El proceso (Le procès, Orson Welles, 1962)

¿Quién podría atreverse a realizar una adaptación cinematográfica de una novela de Franz Kafka? ¿Qué individuo tendría el descaro y la valentía de hacerlo? Pues quién iba a ser, el sr. Orson Welles, que en 1962 decidió lanzarse a la locura de rodar esta versión de El proceso. Bienvenidos al mundo kafkiano: el absurdo lo rige todo, la realidad objetiva se convierte en una telaraña surrealista, abstracta y psicológicamente asfixiante, en la que la intención de buscar una comprensión realista se ve siempre frustrada. Si ya resulta un reto sumergirse en cualquier novela de Kafka, llevar a cabo una obra cinematográfica a partir de su enrevesado universo es verdaderamente difícil. En ese sentido Orson Welles da una lección con este film, pues si algo se puede decir nada más acabar de verlo es que todo lo que hay en él está impregnado de las atmósferas intelectuales creadas por el histórico escritor.

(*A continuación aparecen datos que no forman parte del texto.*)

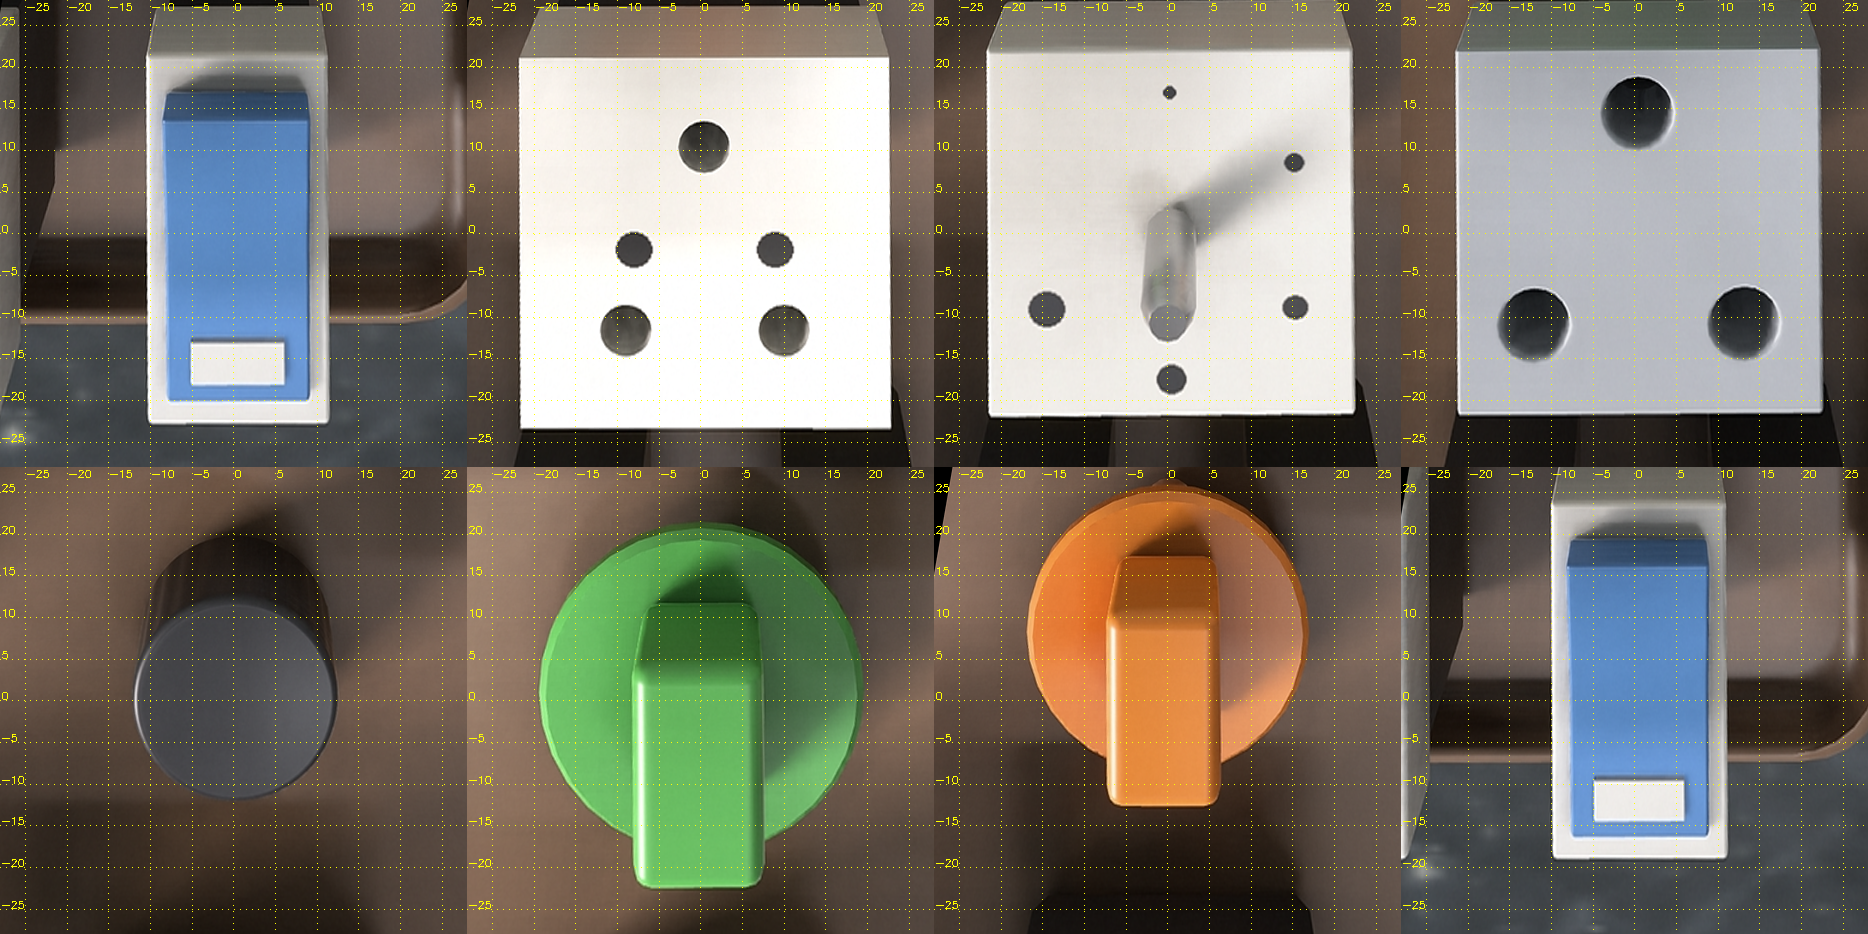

El espacio, tal y como se entiende en términos clásicos de la cinematografía, desaparece en esta película; esto lo vemos, por un lado, a partir de cómo la estética visual nos presenta exteriores no localizables, una ciudad que podría ser cualquier ciudad, gris, inanimada y de hecho sin ciudadanos que la completen y le den una vida propia –da la impresión de que Mr. K (un excelente Anthony Perkins) se está moviendo en todo momento por un cementerio gigantesco, todo está muerto–. La vida la encontramos en los interiores, los cuales también están tratados con un estilo muy variado, pasando por una clara espectacularidad en algunos de ellos, como el palacio de justicia, donde la profundidad de campo tan perfeccionada de Welles se hace visible: vemos unos techos altísimos en salas enormes e interminables. No obstante, en otros interiores se juega con una estética que desconcierta más al espectador, como en la secuencia inicial en la habitación del protagonista donde la profundidad comentada no está para nada presente y tanto los encuadres como los planos cerrados y los pocos movimientos de cámara crean una atmosfera completamente claustrofóbica, una telaraña donde el espectador se siente rodeado y atrapado de la misma forma que el personaje de Perkins.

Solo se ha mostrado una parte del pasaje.